Masalah copyright atau copywritings memang kerapkali lolos dari sistem screening metode pengujian. Konteks umum, seperti ketersedian waktu untuk membaca dan mendalami, jumlah karya yang terlalu banyak, dan daya kritis seorang penguji atau pembaca, bisa saja menjadi tantangan besar dalam mengelola dan mengapresiasi sebuah karya.
Hemat saya, kajian yang sama untuk Calon Hakim Agung yang akan diuji pada kesempatan berikutnya bisa didalami dan diteliti secara serius. Publik tak ingin seorang calon atau pemimpin, seperti halnya mereka yang nanti disemat gelar "Yang Mulia" justru lahir dari perhatian yang ceroboh.
Untuk saat ini, apa yang disematkan pada kasus Calon Hakim Agung Triyono Martanto masih sebatas "dugaan." Tim uji dan juga publik, masih menunggu dan terus mengawasi apakah "dugaan" yang disematkan terbukti kebenarannya atau sebaliknya dapat dipertanggungjawabkan.
Jika dapat dipertanggungjawabkan dengan penjelasan yang jelas disertai fakta-data yang objektif, hemat saya, proses "fit and proper test" bisa diteruskan. Publik tentunya bangga jika seorang calon pemimpin atau pelayan publik bisa transparan dan jujur.
Calon Hakim Agung Triyono hanyalah salah satu dari sekian banyak tokoh publik atau akademisi yang berhasil "dicurigai." Tentu masih banyak orang di luar sana yang suka main kotor dalam mengejar posisi, jabatan, dan kekuasaan.

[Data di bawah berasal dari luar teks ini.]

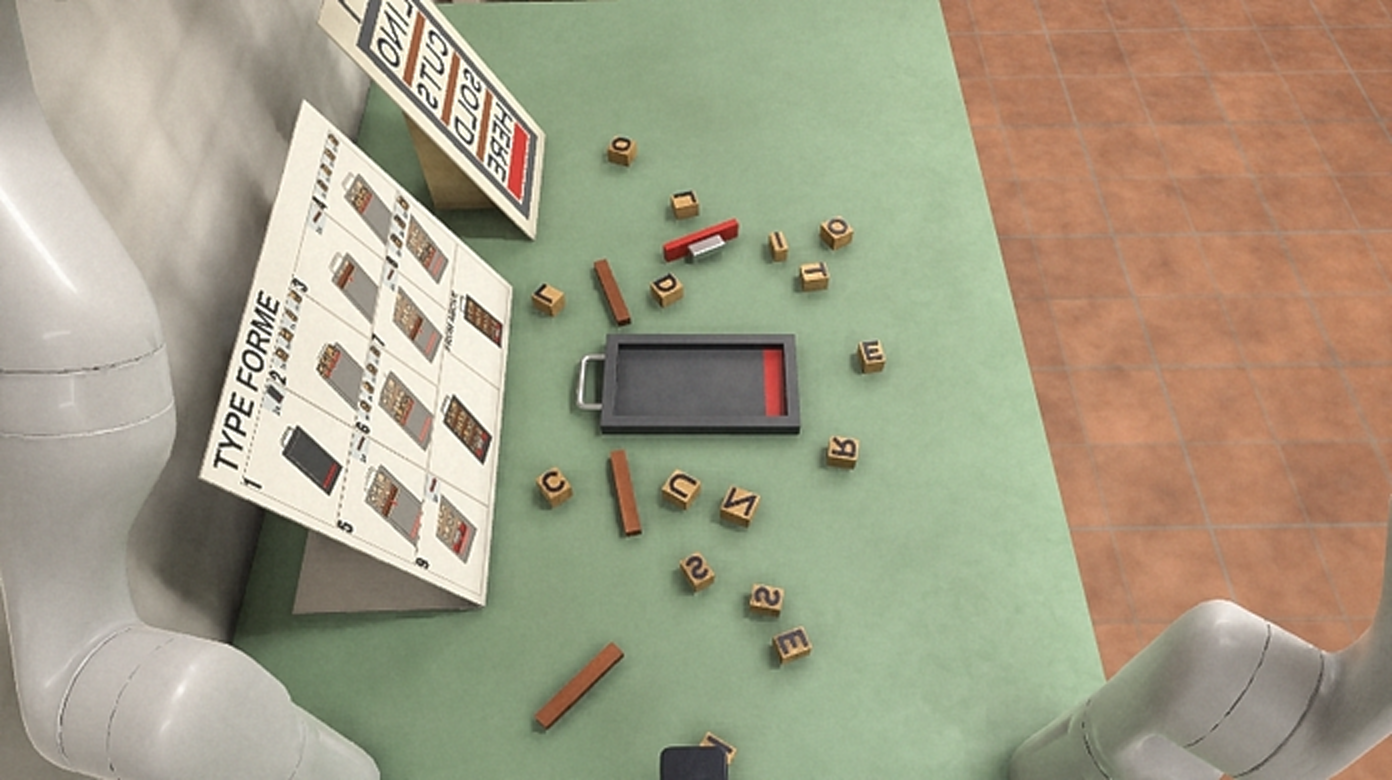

Kasus-kasus lain yang serupa, misalkan, menggapai gelar tertentu dengan cara yang tak layak atau menyelesaikan "studi secara diam-diam" dengan kurun waktu yang relatif singkat, juga bisa didalami secara kritis. Fenomena demikian bisa dijadikan alat ukur serta bahan uji ke depannya agar bagaimana kita sebagai warga negara yang terdidik mampu memberi pendidikan yang baik bagi generasi selanjutnya.